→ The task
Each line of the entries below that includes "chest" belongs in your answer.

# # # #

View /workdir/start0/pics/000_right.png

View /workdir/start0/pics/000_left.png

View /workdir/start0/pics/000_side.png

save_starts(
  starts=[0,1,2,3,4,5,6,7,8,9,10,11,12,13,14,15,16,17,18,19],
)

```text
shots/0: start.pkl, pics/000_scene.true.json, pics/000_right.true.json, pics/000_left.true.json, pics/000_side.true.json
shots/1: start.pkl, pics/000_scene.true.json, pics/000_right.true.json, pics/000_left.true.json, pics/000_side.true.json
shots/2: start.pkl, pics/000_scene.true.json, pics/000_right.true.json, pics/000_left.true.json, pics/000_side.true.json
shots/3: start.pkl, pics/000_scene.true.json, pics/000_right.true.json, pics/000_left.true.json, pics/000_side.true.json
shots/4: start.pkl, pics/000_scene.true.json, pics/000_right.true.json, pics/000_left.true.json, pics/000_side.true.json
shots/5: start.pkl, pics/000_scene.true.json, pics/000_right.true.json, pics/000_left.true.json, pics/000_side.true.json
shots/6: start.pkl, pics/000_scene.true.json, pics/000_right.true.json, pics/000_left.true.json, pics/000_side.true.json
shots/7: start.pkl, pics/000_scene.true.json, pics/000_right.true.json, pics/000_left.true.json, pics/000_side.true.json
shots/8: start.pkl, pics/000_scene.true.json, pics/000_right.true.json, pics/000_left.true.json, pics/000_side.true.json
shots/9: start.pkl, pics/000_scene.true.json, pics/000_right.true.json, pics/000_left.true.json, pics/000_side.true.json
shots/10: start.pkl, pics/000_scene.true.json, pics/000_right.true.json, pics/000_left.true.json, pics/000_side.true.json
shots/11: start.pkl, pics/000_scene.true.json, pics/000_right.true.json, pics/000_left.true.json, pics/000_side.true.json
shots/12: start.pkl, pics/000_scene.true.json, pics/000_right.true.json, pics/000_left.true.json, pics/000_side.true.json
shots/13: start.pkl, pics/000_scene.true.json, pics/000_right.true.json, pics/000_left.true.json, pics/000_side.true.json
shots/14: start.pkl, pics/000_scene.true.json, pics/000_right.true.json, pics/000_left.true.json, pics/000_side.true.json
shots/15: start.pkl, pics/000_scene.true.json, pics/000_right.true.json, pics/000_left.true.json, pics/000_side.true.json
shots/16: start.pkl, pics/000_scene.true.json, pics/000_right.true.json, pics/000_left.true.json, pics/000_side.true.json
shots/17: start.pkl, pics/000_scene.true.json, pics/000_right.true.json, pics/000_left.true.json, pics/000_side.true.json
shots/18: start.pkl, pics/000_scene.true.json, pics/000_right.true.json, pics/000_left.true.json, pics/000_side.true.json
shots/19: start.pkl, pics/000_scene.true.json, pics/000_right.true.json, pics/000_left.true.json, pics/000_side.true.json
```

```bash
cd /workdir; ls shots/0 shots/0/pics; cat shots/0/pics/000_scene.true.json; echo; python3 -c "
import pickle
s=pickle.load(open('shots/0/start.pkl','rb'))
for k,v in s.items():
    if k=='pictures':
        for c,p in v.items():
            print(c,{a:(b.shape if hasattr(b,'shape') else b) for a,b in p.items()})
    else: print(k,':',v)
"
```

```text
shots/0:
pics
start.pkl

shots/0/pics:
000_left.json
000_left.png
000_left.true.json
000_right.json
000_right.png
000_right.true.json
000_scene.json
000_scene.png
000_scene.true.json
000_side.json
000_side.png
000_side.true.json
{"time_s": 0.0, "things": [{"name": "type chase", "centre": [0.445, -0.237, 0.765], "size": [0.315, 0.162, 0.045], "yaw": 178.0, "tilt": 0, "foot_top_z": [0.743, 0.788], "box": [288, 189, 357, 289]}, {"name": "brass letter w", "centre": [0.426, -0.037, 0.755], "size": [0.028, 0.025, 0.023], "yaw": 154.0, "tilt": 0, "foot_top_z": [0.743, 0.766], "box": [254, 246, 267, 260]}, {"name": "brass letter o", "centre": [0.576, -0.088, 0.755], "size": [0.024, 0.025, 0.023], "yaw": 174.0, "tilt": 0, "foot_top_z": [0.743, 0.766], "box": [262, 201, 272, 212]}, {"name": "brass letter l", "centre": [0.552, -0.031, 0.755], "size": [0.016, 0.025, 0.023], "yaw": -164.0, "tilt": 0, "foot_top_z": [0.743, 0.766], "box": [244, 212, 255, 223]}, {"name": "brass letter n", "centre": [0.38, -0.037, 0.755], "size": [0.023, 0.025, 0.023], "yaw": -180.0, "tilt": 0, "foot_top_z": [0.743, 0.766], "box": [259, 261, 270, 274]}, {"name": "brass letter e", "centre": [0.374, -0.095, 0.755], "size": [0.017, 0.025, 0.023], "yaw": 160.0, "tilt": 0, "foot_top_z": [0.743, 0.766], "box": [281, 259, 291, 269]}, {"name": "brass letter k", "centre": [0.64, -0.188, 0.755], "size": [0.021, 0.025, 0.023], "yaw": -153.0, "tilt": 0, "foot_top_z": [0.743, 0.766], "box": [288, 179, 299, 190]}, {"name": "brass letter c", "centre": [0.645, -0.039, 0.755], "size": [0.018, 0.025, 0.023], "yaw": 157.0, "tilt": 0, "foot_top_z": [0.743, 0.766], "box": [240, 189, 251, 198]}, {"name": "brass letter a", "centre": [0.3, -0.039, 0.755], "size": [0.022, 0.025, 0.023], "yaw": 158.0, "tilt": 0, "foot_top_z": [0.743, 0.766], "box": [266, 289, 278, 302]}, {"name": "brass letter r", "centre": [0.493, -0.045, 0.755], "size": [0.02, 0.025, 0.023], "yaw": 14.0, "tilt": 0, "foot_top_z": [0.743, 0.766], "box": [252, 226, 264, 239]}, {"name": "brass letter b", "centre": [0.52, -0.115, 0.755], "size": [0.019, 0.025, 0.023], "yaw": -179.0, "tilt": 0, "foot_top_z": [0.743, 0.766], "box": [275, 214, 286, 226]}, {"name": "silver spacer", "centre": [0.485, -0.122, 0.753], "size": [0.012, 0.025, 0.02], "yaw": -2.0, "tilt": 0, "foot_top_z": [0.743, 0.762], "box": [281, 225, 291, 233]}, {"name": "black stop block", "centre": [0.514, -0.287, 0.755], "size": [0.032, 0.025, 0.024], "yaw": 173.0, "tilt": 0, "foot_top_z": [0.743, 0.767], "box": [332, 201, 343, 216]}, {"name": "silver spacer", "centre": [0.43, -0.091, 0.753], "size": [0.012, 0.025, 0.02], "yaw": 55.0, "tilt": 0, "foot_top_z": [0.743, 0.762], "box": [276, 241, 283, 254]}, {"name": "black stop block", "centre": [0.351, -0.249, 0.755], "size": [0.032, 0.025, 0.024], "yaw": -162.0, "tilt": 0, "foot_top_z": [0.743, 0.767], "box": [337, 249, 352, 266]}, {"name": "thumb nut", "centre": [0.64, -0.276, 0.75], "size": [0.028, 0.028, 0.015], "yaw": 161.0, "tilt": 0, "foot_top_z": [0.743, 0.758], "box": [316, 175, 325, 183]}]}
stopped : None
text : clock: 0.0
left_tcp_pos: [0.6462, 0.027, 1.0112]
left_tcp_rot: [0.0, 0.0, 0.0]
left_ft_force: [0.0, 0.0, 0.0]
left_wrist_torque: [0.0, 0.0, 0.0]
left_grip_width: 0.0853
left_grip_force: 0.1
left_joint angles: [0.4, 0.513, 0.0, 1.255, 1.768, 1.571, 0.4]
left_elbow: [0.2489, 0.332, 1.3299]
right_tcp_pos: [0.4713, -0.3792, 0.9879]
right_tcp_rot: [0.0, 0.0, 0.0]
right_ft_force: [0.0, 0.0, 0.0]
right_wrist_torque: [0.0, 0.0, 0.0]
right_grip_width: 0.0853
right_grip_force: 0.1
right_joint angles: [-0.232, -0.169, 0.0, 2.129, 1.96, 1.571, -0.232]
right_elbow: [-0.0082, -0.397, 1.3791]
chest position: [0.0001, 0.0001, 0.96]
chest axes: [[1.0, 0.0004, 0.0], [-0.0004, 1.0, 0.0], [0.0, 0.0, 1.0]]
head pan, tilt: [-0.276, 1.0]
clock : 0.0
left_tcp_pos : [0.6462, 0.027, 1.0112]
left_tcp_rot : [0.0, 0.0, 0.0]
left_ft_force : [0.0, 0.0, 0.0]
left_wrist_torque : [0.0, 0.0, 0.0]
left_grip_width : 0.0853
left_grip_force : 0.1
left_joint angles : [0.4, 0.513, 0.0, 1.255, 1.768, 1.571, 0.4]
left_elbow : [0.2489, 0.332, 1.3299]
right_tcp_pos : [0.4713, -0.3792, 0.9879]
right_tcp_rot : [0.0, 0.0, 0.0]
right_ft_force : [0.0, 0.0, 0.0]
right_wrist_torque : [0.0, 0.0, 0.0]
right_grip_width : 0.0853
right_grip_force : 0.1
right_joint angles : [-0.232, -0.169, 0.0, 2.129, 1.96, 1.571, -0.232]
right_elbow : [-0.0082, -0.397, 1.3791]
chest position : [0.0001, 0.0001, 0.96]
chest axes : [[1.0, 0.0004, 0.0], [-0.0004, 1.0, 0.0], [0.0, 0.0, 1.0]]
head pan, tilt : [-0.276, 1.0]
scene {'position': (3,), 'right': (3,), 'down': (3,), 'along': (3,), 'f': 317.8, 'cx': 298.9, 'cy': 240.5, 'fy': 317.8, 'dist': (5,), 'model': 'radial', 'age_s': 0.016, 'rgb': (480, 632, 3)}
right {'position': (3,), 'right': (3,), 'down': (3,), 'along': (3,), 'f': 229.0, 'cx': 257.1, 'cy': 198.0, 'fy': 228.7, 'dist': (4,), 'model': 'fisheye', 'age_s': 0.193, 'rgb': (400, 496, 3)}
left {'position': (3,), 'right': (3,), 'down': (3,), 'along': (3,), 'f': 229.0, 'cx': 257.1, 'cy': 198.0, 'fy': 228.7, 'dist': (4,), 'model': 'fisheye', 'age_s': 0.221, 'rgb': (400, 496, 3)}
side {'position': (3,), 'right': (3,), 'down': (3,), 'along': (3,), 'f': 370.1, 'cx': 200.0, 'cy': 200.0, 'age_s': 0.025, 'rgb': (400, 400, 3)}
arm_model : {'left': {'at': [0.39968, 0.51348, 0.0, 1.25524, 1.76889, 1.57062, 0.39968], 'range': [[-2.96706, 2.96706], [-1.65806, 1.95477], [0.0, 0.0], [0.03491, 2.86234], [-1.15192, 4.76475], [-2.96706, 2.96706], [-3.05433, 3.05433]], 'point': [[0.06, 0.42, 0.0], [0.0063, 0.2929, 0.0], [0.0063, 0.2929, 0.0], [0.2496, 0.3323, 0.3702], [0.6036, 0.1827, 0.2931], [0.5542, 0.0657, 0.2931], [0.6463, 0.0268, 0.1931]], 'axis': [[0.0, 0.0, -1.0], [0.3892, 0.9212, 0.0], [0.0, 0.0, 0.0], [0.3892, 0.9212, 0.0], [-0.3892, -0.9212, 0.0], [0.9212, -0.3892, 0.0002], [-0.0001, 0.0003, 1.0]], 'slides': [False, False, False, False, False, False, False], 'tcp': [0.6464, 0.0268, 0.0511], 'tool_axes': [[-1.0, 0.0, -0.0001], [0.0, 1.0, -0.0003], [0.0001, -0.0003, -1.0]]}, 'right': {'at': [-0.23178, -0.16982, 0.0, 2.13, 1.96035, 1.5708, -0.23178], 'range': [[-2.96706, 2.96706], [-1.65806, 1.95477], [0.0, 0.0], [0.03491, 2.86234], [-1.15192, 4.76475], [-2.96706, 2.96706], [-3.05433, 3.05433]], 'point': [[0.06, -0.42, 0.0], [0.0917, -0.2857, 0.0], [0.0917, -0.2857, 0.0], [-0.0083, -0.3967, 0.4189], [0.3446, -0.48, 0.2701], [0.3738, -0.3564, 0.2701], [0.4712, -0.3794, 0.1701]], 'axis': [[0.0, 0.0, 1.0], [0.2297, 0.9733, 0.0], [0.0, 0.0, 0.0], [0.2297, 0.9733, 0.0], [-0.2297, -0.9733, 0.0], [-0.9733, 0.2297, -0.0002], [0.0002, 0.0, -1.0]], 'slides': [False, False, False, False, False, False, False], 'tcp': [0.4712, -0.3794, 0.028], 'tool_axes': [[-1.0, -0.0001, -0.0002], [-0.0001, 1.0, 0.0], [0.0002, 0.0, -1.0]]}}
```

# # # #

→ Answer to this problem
chest position: [0.0001, 0.0001, 0.96]
chest axes: [[1.0, 0.0004, 0.0], [-0.0004, 1.0, 0.0], [0.0, 0.0, 1.0]]
chest position : [0.0001, 0.0001, 0.96]
chest axes : [[1.0, 0.0004, 0.0], [-0.0004, 1.0, 0.0], [0.0, 0.0, 1.0]]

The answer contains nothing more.